An Inclusive City is a Resilient City: A Case for Simultaneously Localising Disability Inclusion and Climate Resilience

Bala Nagendran
July 10, 2025
Global

An Inclusive City is a Resilient City: A Case for Simultaneously Localising Disability Inclusion and Climate Resilience 

“An inclusive city is also a resilient city. It is necessary to break the silos between sectors and ensure inclusion and resilience are designed hand-in-hand (GDI Hub, 2024).”  The four-year inclusive cities research conducted by GDI Hub across six global cities has informed us that a city co-designed with all urban residents and stakeholders, including people with disabilities, will adapt and evolve with long-term resilience. From this context, GDI Hub adopts climate resilience and innovation as integral components for building inclusive cities and are exploring pathways to simultaneously implement inclusive design and climate action at the local level. 

Why synchronise actions at the local level? 

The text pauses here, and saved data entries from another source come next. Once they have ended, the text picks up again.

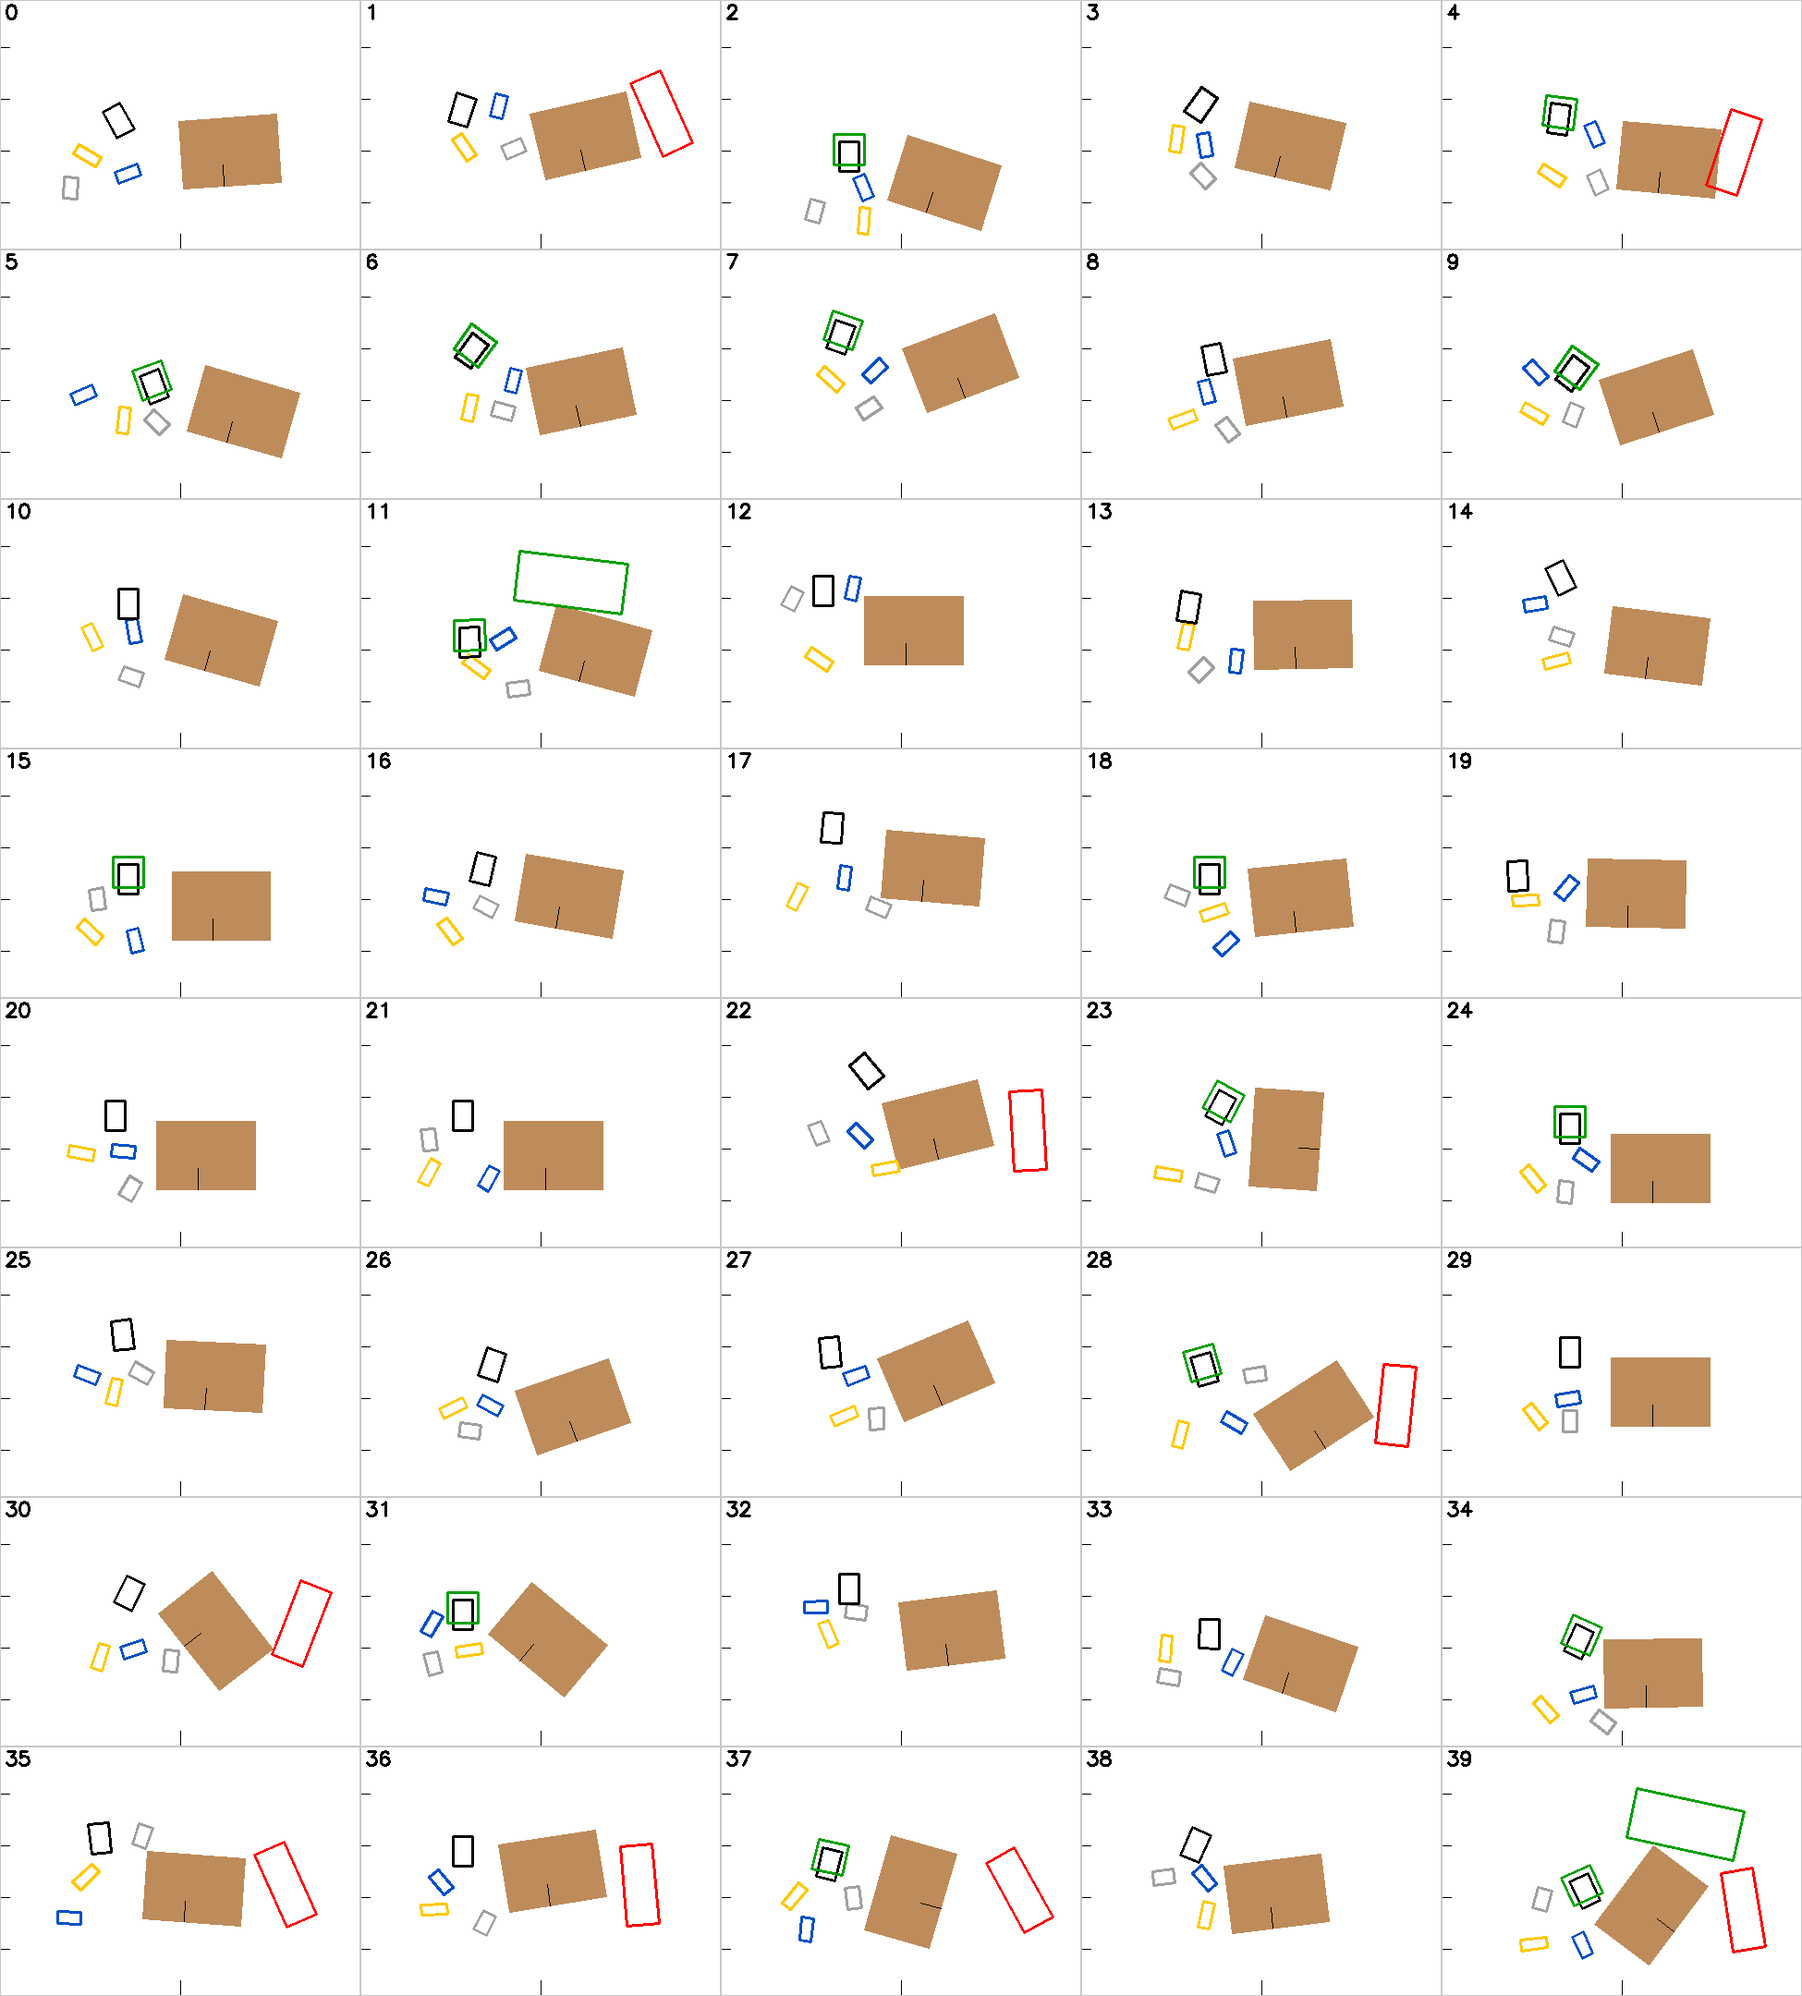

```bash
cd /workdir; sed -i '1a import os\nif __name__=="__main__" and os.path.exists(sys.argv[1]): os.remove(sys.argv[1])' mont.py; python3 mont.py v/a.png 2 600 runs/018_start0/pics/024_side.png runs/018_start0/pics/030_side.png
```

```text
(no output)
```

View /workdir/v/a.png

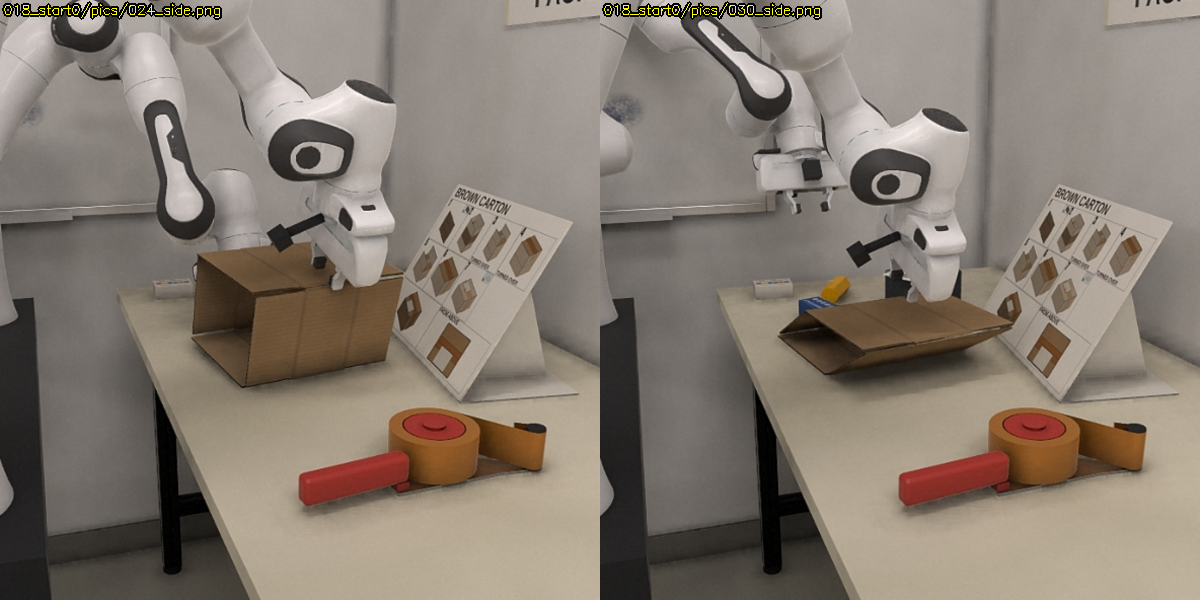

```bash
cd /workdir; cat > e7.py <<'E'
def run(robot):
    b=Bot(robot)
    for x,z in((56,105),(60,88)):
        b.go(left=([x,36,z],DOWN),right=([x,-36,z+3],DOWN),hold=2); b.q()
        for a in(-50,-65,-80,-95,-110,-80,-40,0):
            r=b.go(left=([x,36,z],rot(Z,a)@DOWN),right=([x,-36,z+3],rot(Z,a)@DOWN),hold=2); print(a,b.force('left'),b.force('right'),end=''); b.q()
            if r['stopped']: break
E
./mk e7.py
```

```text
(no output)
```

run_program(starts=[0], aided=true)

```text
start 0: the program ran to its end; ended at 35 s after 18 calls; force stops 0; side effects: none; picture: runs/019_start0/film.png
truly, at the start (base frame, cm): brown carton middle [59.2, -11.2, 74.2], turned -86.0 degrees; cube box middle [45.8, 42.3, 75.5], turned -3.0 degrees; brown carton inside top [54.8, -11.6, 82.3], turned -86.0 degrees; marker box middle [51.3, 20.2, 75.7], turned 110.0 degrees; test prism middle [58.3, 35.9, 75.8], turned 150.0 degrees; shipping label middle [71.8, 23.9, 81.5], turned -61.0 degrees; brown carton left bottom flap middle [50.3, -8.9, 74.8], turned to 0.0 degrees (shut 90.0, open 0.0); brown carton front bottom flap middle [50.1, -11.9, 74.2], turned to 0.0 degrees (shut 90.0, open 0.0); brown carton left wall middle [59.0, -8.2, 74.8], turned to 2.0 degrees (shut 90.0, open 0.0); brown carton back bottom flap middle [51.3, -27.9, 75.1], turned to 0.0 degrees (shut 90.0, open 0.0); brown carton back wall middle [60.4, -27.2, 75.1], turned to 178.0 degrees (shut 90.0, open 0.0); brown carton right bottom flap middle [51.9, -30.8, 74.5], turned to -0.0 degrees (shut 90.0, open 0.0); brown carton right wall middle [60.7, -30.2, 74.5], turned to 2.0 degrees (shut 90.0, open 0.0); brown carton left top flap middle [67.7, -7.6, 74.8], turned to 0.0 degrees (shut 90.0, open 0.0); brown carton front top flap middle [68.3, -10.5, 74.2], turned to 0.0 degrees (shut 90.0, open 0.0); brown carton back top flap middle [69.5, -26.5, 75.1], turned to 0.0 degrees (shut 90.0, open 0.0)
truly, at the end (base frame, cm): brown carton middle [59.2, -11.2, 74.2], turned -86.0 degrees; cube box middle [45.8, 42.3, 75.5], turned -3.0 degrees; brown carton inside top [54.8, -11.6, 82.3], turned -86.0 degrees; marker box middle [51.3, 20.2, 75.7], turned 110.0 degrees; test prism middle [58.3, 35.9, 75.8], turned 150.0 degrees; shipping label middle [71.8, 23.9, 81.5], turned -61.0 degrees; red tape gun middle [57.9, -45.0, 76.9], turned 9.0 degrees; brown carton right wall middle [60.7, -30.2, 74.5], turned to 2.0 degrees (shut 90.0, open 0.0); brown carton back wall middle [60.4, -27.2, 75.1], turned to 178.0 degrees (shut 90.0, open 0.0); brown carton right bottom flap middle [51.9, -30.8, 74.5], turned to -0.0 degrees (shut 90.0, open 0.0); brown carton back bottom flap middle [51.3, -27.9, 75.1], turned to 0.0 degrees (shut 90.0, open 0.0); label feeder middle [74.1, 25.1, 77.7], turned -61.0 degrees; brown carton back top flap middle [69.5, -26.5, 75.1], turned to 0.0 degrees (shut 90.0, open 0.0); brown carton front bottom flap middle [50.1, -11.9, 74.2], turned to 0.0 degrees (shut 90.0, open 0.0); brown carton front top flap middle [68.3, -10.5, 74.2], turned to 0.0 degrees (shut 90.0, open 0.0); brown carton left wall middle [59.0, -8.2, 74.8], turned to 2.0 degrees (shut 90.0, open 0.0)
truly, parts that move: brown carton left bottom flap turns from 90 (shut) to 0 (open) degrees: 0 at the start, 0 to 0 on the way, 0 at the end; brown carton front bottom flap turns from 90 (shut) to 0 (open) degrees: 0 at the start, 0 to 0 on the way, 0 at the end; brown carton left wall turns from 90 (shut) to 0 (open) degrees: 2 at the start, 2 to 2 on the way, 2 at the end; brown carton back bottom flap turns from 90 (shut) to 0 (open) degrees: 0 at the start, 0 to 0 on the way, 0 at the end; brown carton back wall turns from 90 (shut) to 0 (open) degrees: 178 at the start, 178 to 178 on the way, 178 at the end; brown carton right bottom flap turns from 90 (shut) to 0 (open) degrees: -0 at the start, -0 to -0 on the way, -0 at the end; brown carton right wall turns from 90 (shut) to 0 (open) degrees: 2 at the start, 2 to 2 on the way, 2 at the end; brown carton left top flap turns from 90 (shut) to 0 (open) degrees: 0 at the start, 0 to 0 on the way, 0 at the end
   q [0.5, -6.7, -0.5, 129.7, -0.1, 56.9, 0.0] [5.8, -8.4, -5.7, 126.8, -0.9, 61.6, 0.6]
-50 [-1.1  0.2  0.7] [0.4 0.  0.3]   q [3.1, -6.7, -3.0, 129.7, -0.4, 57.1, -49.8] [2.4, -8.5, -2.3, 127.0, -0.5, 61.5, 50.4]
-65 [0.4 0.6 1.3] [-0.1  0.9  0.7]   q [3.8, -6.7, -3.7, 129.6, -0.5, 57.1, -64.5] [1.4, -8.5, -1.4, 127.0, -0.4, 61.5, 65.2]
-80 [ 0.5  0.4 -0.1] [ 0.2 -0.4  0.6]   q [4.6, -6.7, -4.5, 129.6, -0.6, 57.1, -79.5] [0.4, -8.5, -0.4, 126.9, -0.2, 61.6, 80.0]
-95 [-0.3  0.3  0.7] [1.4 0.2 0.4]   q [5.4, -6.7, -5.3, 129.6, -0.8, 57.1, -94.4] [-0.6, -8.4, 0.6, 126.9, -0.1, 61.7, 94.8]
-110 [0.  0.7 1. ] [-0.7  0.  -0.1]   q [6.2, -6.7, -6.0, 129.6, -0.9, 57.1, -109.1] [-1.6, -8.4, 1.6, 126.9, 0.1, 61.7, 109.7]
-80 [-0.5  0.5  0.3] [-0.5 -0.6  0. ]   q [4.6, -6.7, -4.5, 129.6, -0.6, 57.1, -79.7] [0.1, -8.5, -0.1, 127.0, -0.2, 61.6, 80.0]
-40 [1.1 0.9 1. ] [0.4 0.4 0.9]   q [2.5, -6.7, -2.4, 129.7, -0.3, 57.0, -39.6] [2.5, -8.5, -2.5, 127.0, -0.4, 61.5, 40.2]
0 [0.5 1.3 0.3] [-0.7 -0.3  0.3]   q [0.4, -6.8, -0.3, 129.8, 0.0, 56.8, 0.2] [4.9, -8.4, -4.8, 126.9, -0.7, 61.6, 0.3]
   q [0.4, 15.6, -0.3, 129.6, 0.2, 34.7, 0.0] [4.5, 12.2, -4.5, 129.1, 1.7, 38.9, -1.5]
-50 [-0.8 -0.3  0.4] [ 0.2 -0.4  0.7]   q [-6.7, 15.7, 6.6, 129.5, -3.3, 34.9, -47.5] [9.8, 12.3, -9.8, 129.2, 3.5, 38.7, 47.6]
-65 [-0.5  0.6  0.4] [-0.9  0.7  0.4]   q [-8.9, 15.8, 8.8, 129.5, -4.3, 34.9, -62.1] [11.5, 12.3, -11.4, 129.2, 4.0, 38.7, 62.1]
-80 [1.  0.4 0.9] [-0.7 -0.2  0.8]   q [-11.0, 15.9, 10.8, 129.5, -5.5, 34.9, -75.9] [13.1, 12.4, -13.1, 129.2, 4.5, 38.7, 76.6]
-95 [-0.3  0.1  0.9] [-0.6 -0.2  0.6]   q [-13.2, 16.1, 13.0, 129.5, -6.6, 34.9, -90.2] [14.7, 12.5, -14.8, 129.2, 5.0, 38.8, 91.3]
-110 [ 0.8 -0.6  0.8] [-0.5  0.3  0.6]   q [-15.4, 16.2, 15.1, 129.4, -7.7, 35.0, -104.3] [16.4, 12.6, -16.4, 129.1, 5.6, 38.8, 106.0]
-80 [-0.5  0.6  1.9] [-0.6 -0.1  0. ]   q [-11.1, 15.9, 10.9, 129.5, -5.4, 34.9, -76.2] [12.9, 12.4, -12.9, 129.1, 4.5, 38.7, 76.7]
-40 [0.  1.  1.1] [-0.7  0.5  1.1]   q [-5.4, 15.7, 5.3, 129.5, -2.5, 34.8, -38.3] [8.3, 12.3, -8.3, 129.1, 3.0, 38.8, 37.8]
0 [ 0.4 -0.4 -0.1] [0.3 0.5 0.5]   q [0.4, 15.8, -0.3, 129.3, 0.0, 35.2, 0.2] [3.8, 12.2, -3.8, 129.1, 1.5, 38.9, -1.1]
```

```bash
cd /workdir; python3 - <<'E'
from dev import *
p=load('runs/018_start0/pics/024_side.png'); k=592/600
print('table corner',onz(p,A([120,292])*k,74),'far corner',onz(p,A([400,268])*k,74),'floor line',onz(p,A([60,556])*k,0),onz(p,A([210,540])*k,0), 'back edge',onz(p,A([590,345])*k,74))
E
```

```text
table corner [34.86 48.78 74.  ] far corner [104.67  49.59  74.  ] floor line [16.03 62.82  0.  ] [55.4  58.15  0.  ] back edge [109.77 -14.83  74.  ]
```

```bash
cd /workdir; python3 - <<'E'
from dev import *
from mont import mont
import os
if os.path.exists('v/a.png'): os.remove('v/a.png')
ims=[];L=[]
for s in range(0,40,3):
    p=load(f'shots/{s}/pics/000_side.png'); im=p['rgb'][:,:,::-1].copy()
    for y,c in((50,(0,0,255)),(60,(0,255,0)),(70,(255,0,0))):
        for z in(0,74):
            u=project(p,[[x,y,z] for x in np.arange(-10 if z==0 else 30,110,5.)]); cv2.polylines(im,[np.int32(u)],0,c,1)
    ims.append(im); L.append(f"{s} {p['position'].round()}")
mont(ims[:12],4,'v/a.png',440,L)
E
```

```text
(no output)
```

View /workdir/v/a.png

As over sixty percent of the global population is projected to be urban by 2030, the need to empower cities is stronger than ever before. Localisation as an approach can guide the process of defining, implementing, and monitoring urban design and planning strategies at a city or even smaller scale (including council, ward, neighbourhood, or block) for achieving global, national, and sub-national development goals and targets. More particularly, localisation helps: 

  • To translate intent into action: Both disability inclusion and climate action agendas have considerable international buy-in; however, implementation on the ground is slow and limited, or in some cases non-existent.  
  • Disability inclusion: As of November 2024, 191 countries had ratified the UN CRPD 2006, and over 180 countries have disability laws to remove and reduce the barriers for people with disabilities and enable equal participation. Most cities are, however, inaccessible, particularly in the Global South, as documented through GDI Hub’s research, and people with disabilities continue to face physical and attitudinal barriers that restrict their equal access to infrastructure, services, and independent living.  
  • Climate resilience: 195 countries have signed the Paris Agreement 2015, pledging their cooperation for achieving the global temperature goal and climate action. Almost all of them have National Climate Action Plans and made their emissions reduction commitment through Nationally Determined Contributions (NDCs). The intensity of the climate crisis, however, continues to spike across the globe; particularly cities are impacted significantly with heat waves, floods, sea-level rise, and storms.  
  • To design context-relevant solutions: The socio-cultural and ecological context of a region or community determines the strategies that could successfully realise the transformative actions we seek. The context also informs the key messages for communication, engagement styles, and governance structure.  
  • Disability inclusion: Different communities have unique perspectives and lived experiences of disability. Localizing inclusion efforts ensures that strategies are culturally appropriate and respectful and meet the needs and norms of the community.  
  • Climate resilience: The various geographic regions experience varying climate impacts, such as droughts, floods, or hurricanes, determining their vulnerabilities, risks, and adaptation capacities. The local socio-economic conditions also influence the capabilities and willingness for optimal resource allocation.   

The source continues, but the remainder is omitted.